45 Many of the Jews therefore, who had come with Mary and had seen what Jesus did, believed in him. 46 But some of them went to the Pharisees and told them what he had done. 47 So the chief priests and the Pharisees called a meeting of the council, and said, “What are we to do? This man is performing many signs. 48 If we let him go on like this, everyone will believe in him, and the Romans will come and destroy both our holy place and our nation.” 49 But one of them, Caiaphas, who was high priest that year, said to them, “You know nothing at all! 50 You do not understand that it is better for you to have one man die for the people than to have the whole nation destroyed.” 51 He did not say this on his own, but being high priest that year he prophesied that Jesus was about to die for the nation, 52 and not for the nation only, but to gather into one the dispersed children of God. 53 So from that day on they planned to put him to death.
54 Jesus therefore no longer walked about openly among the Jews, but went from there to a town called Ephraim in the region near the wilderness; and he remained there with the disciples.
55 Now the Passover of the Jews was near, and many went up from the country to Jerusalem before the Passover to purify themselves. 56 They were looking for Jesus and were asking one another as they stood in the temple, “What do you think? Surely he will not come to the festival, will he?” 57 Now the chief priests and the Pharisees had given orders that anyone who knew where Jesus was should let them know, so that they might arrest him. [1]

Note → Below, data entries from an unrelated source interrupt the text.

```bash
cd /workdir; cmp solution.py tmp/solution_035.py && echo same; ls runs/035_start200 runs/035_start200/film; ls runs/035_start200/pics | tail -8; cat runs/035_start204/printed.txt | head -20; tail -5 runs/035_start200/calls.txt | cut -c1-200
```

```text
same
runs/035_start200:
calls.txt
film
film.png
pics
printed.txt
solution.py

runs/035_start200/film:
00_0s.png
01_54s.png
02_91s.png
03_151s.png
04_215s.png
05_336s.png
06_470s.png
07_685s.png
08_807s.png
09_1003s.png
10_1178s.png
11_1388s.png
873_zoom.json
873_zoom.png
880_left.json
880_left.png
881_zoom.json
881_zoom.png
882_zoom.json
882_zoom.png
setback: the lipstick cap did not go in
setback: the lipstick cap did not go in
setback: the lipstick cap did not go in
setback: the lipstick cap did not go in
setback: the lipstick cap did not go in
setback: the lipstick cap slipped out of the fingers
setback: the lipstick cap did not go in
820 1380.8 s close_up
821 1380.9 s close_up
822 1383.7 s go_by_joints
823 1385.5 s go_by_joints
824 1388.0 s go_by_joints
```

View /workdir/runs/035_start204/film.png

For the last four weeks we have stepped through chapter 11 of John's Gospel, taking into consideration, step by step, the specific details of the story surrounding the raising of Lazarus from the dead. We've wondered why it was that Jesus waited so long, waiting for Lazarus to die before heading down to help, we celebrated Martha, saying the words, being the person to affirm Jesus as the Messiah, the Son of God, the one coming into the world. . . the one. We looked at Jesus weeping, wondering whether his tears were of compassion mixed with frustration over the words of faith but not the inner reality of faith being expressed by people. Then we looked at the miracle itself, thinking about what it would be like to hear from Lazarus, to hear his perspective. . . The raising of Lazarus is an amazing miracle, the culmination of this gospel, and the turning point, and since it is a turning point, this high point should be followed by the lowest of the low, and it does. This morning's reading encapsulates all of the cynicism that marks the worst of what human beings are. . . because it is here we hedge our bets, and sell Jesus short, and then sell Jesus out. . . it marks the beginning of the end.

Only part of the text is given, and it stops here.